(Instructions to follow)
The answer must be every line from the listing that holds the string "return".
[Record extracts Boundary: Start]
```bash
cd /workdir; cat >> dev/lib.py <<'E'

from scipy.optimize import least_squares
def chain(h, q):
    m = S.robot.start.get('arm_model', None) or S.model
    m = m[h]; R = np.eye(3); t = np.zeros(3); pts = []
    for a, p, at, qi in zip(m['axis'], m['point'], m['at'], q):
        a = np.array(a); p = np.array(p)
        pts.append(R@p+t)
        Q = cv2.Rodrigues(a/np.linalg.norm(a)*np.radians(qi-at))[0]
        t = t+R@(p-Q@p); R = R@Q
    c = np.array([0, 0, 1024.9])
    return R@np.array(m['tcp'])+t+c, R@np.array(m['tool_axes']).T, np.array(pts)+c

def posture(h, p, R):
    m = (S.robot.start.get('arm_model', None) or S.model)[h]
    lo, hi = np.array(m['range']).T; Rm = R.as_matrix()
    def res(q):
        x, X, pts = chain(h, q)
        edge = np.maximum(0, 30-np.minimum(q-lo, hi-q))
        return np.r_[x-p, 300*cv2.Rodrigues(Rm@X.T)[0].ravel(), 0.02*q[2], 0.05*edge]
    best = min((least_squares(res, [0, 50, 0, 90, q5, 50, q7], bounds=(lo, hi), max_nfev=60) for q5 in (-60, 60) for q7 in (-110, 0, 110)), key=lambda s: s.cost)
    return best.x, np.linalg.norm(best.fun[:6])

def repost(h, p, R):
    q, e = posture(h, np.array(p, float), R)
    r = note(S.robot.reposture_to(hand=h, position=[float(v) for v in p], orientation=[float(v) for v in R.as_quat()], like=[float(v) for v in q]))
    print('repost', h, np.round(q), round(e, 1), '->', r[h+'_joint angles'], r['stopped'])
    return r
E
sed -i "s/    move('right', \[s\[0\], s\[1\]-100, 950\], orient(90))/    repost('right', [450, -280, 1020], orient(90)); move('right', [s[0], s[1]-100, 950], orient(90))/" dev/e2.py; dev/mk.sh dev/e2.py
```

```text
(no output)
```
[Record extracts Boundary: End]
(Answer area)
    return R@np.array(m['tcp'])+t+c, R@np.array(m['tool_axes']).T, np.array(pts)+c
        return np.r_[x-p, 300*cv2.Rodrigues(Rm@X.T)[0].ravel(), 0.02*q[2], 0.05*edge]
    return best.x, np.linalg.norm(best.fun[:6])
    return r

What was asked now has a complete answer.